Claim was made against Dix & Associates, the employer, for workers’ compensation benefits, and an action was instituted against Jerry Key and Bardstown Mills, Inc. as third-parties whose negligence was alleged to have cause the death.
Bardstown Mills, Inc. and Jerry Key filed a third-party complaint naming Dix & Associates as a third-party defendant. The third-party complaint alleged that the negligence of Dix & Associates caused or contributed to the death of Cornelius and asserted a claim against Dix & Associates for indemnity and/or contribution.
Thereafter, the estate of Cornelius, on April 22, 1987, settled its claim against Bardstown Mills, Inc., for the sum of $250,-000.00. At the time of settlement, Dix & Associates had paid $36,949.54 in compensation benefits. In the settlement agreement, Bardstown Mills, Inc. assumed responsibility for any subrogation rights that Dix & Associates would have to recover, pursuant to K.R.S. 342.700, the amounts it had paid in compensation benefits up to the time of the settlement.
Bardstown Mills, Inc. also obtained a release from each of the children of the deceased in which Dix & Associates and its insurance carrier were released from the payment of money for the compensation benefits to the children after April 22, 1987, and also obtained an assignment from the children of the right to collect future compensation benefits.
After the settlement, in which Dix & Associates did not participate, Dix & Associates filed a counterclaim in which it sought to recover from Bardstown Mills, *26Inc., pursuant to K.R.S. 342.700, the $36,-949.54 it had paid in compensation benefits.
The law suit filed by the Cornelius estate against Bardstown Mills, Inc. was dismissed as settled, and the claim of Bards-town Mills, Inc. for indemnity and/or contribution against Dix & Associates, and the claim of Dix & Associates to recoup from Bardstown Mills, Inc. the sum it had paid in workers’ compensation benefits were set for trial. The case was tried before a jury which was given an apportionment instruction as to the comparative “causative fault” of the parties. The jury apportioned “causative fault” as follows: 95 percent to Bardstown Mills, Inc. and 5 percent to Dix & Associates.

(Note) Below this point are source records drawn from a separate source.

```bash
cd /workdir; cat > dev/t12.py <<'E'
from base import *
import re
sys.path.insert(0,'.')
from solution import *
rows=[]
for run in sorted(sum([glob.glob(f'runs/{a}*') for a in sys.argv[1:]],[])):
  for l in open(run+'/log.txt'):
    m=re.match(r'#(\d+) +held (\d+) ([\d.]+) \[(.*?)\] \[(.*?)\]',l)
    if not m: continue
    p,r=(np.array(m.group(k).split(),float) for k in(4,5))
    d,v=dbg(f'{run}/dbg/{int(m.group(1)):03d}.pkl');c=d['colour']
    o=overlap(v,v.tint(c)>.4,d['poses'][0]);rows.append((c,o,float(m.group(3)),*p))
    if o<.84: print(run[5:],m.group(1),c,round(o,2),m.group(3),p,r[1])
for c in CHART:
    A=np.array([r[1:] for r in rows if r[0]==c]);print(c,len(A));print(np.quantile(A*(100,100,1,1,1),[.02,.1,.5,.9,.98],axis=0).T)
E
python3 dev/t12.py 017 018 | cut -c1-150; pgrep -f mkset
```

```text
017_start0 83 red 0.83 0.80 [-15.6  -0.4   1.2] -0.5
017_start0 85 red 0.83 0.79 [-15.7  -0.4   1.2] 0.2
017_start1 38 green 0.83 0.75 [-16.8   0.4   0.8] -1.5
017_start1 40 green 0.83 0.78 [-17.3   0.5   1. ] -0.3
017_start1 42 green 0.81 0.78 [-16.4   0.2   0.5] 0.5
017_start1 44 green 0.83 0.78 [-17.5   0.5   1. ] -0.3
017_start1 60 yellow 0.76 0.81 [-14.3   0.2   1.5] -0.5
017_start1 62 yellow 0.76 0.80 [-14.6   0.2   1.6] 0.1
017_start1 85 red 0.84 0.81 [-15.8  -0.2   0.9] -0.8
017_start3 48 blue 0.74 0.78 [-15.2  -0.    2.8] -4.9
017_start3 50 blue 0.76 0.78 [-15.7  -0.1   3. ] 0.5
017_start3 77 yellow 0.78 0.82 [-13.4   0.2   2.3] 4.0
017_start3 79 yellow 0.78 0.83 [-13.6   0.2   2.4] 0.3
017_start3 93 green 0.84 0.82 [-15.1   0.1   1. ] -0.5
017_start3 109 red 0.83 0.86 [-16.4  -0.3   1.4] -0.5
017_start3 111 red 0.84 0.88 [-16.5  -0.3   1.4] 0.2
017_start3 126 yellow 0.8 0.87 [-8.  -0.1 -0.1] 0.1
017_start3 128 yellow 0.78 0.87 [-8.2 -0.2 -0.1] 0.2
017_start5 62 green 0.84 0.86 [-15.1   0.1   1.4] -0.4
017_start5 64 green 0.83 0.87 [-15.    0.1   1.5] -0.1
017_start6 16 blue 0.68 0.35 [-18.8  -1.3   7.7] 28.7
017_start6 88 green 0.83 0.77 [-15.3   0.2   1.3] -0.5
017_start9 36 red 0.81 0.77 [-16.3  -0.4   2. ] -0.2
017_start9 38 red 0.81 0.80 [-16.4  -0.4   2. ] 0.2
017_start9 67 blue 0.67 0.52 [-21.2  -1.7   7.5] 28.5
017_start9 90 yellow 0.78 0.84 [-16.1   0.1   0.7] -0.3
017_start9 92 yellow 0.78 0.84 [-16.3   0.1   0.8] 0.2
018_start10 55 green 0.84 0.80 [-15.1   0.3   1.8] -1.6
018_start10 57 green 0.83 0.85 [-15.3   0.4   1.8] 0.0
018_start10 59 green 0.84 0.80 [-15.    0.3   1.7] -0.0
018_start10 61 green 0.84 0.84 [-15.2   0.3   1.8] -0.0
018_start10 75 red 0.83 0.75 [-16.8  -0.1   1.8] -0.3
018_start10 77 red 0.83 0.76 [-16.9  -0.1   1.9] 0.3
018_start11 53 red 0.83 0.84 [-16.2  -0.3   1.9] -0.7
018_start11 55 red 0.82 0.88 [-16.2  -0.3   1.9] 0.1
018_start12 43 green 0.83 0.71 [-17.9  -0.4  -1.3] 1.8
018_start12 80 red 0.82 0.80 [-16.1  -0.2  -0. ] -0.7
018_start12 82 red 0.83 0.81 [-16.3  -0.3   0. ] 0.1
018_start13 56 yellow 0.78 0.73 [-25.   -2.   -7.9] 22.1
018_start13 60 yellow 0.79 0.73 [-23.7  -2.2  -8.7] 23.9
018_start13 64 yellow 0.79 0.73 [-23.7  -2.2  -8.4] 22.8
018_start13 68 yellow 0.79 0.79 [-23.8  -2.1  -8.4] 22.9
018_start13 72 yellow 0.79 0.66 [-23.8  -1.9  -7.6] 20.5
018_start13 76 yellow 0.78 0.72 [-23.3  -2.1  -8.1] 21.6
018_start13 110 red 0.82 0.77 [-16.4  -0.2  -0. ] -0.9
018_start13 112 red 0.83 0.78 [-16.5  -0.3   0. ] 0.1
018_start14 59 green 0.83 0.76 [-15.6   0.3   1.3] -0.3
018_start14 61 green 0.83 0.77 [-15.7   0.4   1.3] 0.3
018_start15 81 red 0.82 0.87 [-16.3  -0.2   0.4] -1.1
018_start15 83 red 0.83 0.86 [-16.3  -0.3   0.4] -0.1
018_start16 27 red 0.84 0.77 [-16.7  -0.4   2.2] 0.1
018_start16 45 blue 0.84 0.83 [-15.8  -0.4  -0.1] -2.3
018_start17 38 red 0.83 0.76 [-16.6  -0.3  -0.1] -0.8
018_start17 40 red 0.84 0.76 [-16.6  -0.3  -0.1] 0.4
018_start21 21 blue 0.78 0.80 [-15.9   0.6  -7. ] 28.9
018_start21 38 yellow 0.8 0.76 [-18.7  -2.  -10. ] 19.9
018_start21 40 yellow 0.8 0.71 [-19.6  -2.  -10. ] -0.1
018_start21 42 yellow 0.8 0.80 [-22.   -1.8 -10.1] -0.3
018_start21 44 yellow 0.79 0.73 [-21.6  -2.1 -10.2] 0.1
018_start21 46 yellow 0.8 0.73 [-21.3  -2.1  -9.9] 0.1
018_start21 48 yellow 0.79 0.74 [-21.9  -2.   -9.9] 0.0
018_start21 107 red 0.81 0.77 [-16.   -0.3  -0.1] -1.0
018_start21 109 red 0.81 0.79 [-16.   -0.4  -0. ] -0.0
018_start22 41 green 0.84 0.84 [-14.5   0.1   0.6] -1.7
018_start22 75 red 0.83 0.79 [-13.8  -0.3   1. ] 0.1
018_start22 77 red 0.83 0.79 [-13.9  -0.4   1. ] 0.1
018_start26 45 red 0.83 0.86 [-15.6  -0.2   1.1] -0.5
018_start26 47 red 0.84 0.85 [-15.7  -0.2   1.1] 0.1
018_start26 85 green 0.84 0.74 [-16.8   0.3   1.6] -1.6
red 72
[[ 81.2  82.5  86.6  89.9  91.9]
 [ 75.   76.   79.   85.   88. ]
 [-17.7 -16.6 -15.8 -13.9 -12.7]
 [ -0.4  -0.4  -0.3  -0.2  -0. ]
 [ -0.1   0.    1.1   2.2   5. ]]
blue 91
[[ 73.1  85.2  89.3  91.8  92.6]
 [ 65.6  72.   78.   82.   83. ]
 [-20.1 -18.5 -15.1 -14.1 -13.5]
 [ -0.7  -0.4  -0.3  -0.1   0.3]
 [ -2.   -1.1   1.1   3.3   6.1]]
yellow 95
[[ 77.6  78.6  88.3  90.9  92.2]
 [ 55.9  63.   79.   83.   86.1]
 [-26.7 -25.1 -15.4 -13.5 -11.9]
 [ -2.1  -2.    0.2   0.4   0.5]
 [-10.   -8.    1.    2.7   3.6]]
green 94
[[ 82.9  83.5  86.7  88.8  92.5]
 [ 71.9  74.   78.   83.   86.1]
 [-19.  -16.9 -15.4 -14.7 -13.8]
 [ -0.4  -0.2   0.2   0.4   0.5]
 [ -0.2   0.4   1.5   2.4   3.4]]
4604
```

Despite the apportionment by the jury, the trial court awarded contribution to Bardstown Mills, Inc. against Dix & Associates for 50 percent of the amount of the settlement, subject to the limitation that the contribution could not exceed the amount paid by Dix & Associates as workers’ compensation benefits. The court awarded judgment to Dix & Associates against Bardstown Mills, Inc. for the amount it had paid as workers’ compensation benefits. The net effect of the judgment is that the two amounts effectively offset each other and is, as the trial judgment stated, “a washout.”
In the trial court, Bardstown Mills, Inc. contended that the case was controlled by Burrell v. Elec. Plant Bd. of Franklin, Ky., supra, and Nix v. Jordan, supra. In Burrell, this court approved contribution on a 50-50 basis and stated that Nix v. Jordan, supra, prohibited apportionment of liability between a defendant and a third-party defendant.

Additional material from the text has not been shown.